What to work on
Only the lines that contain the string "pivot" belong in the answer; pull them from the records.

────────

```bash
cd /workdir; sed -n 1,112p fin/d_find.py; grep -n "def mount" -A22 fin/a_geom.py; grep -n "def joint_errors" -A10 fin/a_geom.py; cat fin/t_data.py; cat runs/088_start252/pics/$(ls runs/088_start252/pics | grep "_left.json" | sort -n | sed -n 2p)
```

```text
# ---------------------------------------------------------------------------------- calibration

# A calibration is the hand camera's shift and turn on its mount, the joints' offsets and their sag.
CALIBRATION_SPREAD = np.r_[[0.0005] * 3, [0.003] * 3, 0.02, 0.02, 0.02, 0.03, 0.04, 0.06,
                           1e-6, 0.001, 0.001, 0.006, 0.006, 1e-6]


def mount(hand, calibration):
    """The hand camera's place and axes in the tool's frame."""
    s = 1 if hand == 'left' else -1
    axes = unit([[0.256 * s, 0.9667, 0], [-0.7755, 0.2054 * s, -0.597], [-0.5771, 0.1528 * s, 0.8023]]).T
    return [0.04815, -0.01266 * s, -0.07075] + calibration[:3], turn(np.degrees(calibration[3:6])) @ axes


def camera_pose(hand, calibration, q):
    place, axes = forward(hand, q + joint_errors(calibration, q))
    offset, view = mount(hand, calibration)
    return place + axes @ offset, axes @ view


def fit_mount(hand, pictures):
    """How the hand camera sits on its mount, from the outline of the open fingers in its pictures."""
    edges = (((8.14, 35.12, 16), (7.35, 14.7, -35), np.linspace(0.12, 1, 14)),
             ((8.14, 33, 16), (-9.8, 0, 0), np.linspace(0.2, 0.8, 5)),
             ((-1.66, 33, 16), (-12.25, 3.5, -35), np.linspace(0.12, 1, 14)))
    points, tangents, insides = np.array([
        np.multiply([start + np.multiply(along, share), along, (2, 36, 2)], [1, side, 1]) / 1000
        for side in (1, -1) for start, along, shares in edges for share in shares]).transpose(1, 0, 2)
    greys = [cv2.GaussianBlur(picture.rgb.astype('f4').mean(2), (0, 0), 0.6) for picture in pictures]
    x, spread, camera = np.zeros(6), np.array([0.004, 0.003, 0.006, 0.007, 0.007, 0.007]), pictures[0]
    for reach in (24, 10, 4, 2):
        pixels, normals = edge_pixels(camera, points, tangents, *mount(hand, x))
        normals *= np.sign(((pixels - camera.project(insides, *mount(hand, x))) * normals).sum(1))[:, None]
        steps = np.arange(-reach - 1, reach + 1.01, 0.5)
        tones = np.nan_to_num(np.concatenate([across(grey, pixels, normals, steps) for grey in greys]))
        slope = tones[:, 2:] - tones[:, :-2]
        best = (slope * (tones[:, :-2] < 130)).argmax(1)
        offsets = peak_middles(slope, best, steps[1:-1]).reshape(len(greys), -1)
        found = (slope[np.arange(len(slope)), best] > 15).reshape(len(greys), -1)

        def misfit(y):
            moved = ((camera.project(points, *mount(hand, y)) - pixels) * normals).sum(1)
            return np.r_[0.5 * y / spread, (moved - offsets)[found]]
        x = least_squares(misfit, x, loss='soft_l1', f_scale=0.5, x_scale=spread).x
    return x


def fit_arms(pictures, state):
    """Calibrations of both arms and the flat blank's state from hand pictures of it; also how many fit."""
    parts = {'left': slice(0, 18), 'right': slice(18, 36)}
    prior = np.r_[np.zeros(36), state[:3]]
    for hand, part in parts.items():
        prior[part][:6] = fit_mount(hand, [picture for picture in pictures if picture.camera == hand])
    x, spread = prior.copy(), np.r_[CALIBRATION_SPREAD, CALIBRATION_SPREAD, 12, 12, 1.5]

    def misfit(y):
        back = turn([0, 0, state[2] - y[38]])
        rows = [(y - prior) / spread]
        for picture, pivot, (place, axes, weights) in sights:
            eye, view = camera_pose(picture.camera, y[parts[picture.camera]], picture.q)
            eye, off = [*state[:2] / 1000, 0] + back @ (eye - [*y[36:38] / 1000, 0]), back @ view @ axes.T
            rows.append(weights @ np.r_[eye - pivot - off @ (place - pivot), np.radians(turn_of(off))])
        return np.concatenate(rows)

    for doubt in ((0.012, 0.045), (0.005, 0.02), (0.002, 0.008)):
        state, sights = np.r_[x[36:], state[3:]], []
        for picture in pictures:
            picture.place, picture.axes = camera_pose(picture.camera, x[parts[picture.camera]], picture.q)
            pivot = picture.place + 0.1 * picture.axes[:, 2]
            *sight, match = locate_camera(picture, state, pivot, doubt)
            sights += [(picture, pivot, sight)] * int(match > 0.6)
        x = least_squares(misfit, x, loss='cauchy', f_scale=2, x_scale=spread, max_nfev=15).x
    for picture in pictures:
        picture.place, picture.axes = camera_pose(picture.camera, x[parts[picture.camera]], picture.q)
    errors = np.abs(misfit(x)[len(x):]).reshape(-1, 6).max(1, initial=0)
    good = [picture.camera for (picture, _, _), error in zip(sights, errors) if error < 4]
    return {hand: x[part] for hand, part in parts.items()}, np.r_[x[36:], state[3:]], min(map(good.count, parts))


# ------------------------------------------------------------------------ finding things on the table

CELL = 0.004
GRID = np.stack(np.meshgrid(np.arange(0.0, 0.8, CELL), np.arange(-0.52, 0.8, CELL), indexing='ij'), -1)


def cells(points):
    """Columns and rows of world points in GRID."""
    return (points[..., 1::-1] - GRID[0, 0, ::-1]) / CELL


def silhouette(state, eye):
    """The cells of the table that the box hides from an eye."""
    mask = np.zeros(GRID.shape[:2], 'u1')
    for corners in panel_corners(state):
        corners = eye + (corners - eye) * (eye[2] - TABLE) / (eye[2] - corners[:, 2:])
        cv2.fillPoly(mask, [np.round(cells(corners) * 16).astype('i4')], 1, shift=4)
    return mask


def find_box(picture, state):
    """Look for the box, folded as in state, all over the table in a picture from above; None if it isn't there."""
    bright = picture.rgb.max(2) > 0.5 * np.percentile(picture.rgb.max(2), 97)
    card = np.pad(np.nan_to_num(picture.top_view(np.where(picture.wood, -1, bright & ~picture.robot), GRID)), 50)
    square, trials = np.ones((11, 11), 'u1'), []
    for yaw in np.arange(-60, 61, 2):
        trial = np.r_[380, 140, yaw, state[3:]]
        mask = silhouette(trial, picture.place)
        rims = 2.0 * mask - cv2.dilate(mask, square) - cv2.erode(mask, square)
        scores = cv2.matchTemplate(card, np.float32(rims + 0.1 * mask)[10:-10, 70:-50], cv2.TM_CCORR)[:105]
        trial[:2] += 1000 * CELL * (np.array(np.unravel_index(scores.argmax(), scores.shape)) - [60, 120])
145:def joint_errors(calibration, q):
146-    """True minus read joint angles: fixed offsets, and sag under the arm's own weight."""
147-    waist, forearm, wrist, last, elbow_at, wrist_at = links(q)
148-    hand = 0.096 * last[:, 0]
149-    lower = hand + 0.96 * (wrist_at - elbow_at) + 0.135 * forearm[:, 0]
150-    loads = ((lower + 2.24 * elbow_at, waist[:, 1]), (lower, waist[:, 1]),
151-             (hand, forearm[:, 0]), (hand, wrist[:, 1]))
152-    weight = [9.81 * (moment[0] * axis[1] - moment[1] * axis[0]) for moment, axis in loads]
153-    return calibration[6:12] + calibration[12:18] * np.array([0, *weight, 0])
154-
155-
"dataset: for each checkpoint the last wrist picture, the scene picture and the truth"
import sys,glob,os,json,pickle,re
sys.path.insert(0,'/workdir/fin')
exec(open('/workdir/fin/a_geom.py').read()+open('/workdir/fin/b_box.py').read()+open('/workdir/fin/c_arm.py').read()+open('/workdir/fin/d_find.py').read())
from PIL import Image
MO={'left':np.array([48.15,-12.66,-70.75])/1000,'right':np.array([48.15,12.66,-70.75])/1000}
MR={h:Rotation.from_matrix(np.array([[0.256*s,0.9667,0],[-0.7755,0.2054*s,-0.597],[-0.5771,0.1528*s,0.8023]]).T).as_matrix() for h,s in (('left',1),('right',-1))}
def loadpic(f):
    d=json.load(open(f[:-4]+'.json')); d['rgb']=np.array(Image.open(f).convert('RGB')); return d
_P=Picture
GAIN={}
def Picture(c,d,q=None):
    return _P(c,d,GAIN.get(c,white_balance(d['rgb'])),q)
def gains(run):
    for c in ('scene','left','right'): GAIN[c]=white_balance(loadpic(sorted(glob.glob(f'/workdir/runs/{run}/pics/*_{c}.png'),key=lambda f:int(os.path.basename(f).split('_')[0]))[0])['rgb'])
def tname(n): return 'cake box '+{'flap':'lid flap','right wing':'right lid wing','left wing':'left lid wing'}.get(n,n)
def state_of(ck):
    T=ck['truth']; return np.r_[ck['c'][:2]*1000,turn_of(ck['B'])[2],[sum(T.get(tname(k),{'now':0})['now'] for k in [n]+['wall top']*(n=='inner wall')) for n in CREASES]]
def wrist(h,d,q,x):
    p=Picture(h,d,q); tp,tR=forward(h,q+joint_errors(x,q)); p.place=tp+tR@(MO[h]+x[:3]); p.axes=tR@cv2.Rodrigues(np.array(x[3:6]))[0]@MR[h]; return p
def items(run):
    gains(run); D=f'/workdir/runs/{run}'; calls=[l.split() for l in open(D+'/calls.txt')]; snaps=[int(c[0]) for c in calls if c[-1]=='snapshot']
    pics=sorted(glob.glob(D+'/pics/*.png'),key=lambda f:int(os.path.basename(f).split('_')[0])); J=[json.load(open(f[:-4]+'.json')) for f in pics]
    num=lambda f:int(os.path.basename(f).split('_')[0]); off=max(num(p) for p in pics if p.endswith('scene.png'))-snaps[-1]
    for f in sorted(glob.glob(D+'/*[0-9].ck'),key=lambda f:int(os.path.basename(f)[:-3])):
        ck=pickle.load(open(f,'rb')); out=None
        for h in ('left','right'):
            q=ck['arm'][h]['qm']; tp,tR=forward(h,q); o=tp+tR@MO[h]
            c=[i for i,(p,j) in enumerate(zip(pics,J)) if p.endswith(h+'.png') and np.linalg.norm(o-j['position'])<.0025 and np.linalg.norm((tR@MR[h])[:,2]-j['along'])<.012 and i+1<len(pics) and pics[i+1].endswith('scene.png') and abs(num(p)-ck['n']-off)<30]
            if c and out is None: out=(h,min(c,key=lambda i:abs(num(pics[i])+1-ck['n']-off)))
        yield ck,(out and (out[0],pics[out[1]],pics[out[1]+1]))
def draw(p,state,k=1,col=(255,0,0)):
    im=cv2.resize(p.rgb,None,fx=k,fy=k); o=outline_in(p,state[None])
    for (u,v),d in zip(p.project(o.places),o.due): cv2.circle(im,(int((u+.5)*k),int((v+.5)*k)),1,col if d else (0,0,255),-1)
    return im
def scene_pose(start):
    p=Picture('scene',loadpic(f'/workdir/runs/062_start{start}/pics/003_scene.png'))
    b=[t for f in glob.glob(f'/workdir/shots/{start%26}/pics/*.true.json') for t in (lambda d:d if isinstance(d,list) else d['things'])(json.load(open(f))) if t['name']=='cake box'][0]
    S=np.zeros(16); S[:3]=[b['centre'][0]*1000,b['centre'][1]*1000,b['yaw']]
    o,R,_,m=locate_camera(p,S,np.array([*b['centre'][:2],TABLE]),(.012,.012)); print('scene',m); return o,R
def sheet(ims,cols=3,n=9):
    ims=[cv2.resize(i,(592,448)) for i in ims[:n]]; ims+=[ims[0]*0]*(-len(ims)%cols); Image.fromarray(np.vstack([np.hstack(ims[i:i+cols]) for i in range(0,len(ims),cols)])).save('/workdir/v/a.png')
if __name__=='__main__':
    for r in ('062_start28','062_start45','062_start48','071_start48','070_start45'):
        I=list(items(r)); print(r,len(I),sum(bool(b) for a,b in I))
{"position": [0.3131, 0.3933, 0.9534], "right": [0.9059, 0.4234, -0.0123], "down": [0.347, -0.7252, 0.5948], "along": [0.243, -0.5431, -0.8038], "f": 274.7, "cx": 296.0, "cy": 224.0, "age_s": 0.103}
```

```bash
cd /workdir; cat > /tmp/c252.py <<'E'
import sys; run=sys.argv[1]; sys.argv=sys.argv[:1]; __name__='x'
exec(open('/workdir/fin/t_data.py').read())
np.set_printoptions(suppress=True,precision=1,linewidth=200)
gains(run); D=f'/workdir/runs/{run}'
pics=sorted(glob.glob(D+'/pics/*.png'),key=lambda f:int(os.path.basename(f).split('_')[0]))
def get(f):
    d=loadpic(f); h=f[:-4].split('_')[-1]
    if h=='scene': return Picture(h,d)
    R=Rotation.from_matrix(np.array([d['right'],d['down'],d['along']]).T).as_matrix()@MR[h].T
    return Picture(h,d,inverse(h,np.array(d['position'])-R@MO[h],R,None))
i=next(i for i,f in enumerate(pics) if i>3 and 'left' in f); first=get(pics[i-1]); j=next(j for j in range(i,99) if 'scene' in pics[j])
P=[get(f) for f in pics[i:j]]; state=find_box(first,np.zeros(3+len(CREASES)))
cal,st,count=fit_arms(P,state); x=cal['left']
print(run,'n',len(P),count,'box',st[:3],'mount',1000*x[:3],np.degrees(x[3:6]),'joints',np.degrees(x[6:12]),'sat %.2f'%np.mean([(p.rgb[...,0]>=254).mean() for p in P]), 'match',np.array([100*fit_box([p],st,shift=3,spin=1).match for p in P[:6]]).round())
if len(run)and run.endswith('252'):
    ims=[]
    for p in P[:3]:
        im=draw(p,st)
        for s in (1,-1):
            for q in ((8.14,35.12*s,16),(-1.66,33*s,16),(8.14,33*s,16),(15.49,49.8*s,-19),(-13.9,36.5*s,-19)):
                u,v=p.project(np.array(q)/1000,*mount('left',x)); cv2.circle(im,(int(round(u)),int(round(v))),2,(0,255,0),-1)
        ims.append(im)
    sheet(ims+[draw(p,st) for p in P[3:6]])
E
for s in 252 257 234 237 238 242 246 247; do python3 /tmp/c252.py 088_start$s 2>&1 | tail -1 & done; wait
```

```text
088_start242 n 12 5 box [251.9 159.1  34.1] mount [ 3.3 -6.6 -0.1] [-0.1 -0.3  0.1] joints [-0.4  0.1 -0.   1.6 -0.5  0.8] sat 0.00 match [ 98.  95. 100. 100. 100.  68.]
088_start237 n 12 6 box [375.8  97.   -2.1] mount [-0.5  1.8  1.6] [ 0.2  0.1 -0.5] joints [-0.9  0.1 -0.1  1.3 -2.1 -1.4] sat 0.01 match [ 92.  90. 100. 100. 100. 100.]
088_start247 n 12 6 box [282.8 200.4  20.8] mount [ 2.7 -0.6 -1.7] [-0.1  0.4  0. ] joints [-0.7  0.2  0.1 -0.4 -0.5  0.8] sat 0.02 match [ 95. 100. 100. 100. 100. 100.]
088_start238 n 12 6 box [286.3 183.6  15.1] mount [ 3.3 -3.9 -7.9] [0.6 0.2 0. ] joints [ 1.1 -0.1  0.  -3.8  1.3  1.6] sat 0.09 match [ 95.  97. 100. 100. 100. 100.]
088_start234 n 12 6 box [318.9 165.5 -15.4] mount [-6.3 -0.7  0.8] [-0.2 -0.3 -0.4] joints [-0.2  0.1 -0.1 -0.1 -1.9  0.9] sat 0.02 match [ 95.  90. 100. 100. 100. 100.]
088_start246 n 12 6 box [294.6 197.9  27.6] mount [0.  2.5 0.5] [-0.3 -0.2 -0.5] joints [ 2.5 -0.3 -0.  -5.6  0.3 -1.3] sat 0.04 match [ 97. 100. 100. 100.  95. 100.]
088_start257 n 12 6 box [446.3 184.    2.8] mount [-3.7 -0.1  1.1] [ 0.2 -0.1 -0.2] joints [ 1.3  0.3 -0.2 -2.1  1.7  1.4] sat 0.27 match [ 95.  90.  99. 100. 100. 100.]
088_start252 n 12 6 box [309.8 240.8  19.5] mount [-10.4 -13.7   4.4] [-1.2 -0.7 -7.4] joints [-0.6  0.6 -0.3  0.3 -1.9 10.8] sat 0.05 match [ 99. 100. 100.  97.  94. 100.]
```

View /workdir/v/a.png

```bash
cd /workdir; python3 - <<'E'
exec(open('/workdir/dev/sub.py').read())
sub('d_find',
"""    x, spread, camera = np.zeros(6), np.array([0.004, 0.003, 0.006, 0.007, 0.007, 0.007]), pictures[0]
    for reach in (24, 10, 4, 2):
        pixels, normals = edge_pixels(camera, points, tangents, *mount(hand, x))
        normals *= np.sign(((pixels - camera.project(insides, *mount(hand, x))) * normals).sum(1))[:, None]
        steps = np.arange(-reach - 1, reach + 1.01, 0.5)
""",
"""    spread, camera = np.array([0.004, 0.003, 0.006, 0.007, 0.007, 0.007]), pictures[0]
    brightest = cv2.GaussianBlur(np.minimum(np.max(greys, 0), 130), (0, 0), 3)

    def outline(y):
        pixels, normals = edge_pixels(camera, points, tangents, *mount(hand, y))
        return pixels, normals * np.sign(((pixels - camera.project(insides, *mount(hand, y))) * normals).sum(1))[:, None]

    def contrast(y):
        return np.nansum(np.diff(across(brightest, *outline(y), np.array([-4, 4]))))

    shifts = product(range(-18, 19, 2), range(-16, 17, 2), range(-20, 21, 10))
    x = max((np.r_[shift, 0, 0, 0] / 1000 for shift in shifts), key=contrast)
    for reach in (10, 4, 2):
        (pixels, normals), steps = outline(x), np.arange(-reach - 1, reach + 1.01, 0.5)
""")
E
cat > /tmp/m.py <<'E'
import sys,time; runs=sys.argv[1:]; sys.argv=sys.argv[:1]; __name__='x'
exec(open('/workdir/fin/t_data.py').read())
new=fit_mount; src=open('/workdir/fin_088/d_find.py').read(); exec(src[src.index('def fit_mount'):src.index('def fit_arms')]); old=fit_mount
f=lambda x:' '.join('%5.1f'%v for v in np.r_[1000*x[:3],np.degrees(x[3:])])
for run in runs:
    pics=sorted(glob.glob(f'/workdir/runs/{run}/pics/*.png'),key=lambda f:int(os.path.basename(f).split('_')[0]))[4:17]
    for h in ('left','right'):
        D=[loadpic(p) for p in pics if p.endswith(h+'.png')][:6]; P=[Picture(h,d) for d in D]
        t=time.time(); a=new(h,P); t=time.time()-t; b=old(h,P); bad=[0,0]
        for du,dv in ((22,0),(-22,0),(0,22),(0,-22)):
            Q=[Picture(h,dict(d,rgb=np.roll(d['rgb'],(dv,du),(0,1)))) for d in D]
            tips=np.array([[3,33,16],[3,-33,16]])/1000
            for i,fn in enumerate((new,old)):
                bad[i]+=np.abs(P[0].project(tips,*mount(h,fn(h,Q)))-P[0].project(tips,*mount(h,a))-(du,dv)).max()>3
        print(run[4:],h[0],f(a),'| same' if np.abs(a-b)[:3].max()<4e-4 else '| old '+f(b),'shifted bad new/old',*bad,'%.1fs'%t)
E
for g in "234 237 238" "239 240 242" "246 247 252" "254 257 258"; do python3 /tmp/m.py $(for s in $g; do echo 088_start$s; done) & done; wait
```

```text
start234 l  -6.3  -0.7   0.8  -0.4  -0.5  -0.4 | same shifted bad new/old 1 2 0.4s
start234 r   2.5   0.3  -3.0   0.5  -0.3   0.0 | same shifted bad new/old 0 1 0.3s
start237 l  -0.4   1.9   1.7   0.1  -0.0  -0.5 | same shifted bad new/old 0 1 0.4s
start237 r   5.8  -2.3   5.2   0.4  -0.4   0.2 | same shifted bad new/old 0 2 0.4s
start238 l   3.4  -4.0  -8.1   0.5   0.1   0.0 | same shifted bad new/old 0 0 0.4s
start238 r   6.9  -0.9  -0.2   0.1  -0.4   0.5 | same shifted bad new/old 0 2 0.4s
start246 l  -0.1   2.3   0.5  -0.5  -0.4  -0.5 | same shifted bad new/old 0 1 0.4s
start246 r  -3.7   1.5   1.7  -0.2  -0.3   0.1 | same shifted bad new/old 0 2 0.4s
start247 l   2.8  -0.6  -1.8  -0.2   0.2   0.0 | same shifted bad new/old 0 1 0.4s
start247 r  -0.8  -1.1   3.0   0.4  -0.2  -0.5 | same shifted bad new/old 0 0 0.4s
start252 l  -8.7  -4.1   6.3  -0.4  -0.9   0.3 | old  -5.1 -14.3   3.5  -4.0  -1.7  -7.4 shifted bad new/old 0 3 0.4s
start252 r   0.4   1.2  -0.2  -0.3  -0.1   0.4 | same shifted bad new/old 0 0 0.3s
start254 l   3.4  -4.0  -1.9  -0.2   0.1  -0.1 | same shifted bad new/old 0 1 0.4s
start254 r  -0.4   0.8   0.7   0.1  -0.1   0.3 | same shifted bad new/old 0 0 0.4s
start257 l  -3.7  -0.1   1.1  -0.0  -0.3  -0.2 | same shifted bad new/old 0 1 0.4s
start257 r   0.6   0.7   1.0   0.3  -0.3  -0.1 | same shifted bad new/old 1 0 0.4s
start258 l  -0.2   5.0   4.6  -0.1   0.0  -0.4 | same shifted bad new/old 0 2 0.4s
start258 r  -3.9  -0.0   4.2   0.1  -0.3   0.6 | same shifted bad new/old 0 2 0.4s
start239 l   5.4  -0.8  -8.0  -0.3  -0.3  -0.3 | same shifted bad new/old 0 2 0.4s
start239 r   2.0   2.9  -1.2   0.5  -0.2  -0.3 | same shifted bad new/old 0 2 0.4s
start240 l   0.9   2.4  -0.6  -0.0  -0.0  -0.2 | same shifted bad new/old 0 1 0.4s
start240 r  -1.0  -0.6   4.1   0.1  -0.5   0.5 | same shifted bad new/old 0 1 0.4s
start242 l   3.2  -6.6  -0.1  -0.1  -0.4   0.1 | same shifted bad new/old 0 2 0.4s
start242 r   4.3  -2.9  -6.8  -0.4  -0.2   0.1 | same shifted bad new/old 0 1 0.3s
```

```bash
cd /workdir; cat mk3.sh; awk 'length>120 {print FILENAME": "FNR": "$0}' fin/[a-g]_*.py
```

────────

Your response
        for picture, pivot, (place, axes, weights) in sights:
            rows.append(weights @ np.r_[eye - pivot - off @ (place - pivot), np.radians(turn_of(off))])
            pivot = picture.place + 0.1 * picture.axes[:, 2]
            *sight, match = locate_camera(picture, state, pivot, doubt)
            sights += [(picture, pivot, sight)] * int(match > 0.6)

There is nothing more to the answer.